Trailing zeroes in factorials: are there any excluded values divisible by 5 other than $5$ and $30$?

Question

I've discovered that when this algorithm for counting zeroes on the end of $n!$ is applied to some $n\in\Bbb{N}$: $$f(n)=\sum_{k=1}^{k:n/5^k\le1}\left\lfloor\frac{n}{5^k}\right\rfloor\notin\{5,30\}$$ Are the any other numbers $n:5|n$ that I could add to the set?

Now, a companion question would be: What are the multiples of $2$ that get skipped?
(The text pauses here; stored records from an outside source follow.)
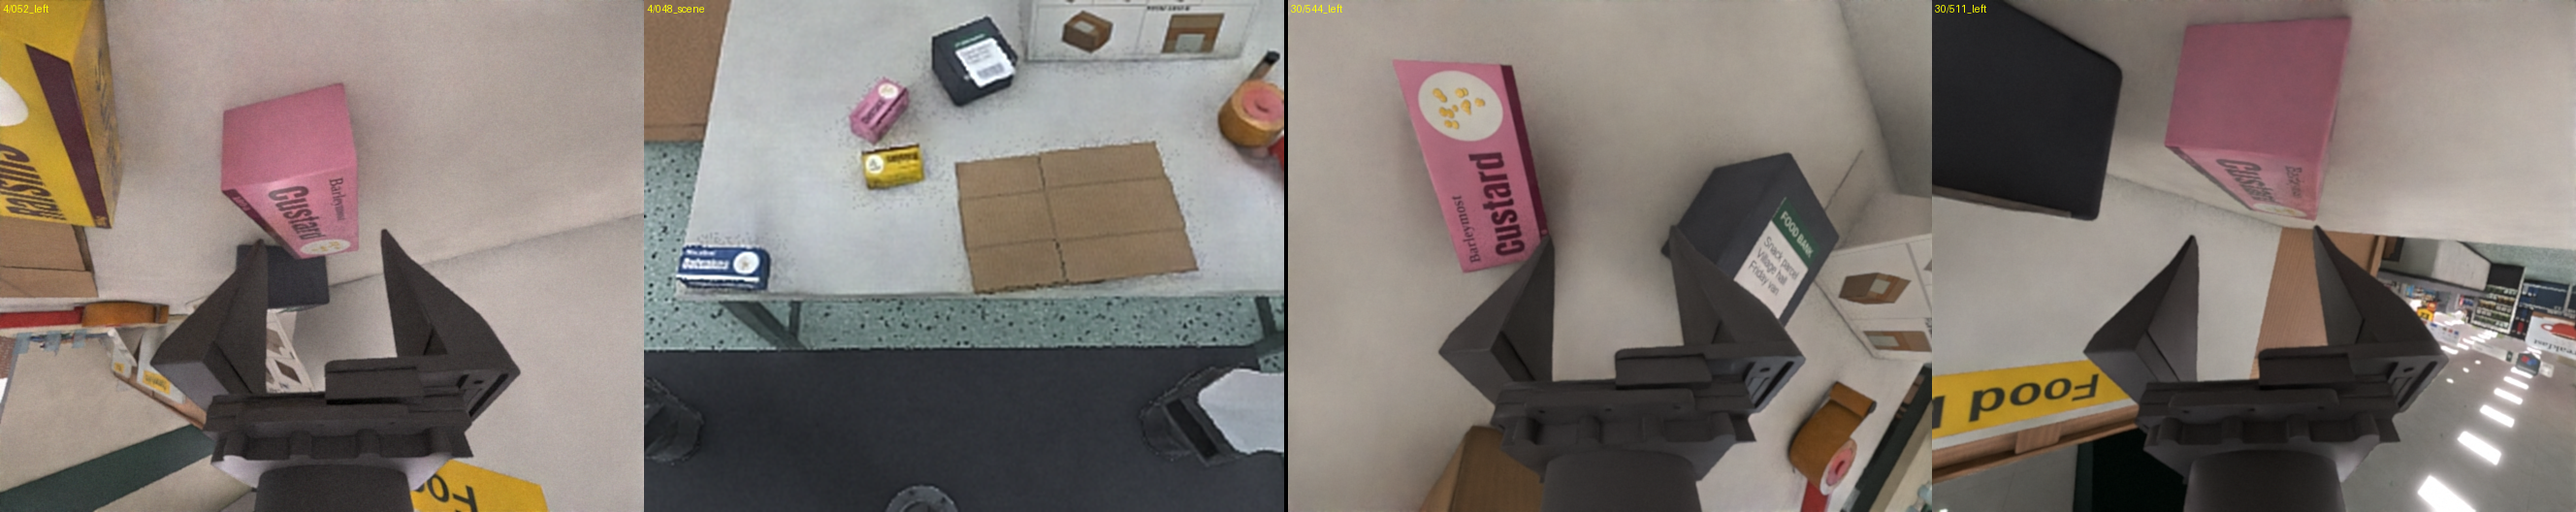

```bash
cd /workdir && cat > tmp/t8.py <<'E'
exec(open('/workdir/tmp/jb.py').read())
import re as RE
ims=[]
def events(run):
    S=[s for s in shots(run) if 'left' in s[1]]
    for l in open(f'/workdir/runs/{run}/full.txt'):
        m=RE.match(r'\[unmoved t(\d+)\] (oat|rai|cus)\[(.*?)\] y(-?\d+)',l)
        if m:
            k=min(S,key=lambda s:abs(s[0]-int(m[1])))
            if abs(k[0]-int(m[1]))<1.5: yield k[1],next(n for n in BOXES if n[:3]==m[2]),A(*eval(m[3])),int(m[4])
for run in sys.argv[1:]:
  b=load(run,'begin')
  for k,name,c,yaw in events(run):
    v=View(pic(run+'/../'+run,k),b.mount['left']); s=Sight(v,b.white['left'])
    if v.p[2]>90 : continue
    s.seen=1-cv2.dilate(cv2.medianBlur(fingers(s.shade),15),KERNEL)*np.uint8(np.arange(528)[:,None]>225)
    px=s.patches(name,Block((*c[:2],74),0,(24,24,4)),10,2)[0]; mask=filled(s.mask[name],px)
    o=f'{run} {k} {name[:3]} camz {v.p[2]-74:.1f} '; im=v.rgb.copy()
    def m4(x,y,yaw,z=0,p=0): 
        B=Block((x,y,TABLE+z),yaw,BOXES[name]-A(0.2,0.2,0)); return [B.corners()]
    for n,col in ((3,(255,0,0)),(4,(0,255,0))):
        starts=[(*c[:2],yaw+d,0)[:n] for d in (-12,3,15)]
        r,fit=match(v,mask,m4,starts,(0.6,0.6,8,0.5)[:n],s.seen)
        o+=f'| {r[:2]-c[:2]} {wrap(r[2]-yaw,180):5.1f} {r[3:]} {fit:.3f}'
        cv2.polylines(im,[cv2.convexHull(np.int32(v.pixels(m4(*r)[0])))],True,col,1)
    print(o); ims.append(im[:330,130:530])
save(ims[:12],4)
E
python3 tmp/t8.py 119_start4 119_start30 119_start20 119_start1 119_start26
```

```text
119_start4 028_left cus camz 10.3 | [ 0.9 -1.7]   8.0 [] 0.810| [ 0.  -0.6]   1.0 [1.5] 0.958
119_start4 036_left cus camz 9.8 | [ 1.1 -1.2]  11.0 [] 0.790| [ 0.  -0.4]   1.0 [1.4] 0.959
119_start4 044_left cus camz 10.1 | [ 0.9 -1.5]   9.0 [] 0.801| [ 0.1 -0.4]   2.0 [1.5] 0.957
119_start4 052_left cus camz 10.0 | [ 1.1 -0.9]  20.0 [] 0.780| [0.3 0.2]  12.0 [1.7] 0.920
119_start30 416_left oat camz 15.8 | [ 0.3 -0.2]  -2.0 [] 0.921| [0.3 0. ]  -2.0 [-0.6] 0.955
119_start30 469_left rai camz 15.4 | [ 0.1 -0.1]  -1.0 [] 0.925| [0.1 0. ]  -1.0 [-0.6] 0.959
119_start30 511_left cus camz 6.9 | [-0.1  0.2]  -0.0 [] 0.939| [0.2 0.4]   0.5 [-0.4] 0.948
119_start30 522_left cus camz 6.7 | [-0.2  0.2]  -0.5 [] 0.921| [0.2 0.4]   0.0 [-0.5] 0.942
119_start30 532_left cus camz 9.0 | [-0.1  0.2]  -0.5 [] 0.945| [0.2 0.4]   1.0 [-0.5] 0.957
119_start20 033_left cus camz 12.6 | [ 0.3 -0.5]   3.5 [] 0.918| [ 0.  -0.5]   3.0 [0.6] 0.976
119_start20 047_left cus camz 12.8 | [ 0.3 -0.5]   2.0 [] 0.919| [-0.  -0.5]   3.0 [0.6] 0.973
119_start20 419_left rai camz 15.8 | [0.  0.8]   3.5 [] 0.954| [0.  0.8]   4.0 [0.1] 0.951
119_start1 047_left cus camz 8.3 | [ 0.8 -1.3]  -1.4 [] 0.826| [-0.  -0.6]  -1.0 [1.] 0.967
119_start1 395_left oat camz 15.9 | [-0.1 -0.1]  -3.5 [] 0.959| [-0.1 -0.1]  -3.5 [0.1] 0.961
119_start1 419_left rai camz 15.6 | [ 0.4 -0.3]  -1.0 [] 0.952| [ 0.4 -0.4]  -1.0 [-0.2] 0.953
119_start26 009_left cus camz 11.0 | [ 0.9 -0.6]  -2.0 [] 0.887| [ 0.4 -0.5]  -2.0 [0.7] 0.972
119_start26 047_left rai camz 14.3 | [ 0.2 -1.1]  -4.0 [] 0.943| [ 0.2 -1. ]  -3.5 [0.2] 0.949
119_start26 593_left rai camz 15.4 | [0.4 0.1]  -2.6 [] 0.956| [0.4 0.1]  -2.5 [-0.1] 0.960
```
Just because a number gets skipped, doesn't mean it's divisible by $5$; I found $40!$ to $49!$ have $10$ trailing zeroes, but $50!$ has $12$, skipping $11$. $$f(n)\notin\{5,11,17,18,23,29,30,...\}$$ Am I doing something wrong, or are these numbers supposed to be skipped?

Answer 1

There is an important self-similar sequence that goes:

0, 0, 0, 0, 1, 0, 0, 0, 0, 1, 0, 0, 0, 0, 1, 0, 0, 0, 0, 1, 0, 0, 0, 0, 2,

where I've grouped terms into bigger blocks. The "pattern" that makes this self similar is "=, =, =, =, +1" where "=" means repeat the working block unit and "+1" means to increment the block unit by adding one to the last element. In other words, you keep building large and larger block by repeating this rule. So taking the 5 lines above as a single block, we can build the larger self-similar sequence by repeating it 4 times and then having the +1 block:

0, 0, 0, 0, 1, 0, 0, 0, 0, 1, 0, 0, 0, 0, 1, 0, 0, 0, 0, 1, 0, 0, 0, 0, 3,

In this way, we build the self similar sequence of "exponents of 5" in the natural numbers. We can add these up, and these give the values you are looking for because every new 5 added to a factorial will already have a matching 2 (2 < 5 so occurs more often) and we get a new trailing zero.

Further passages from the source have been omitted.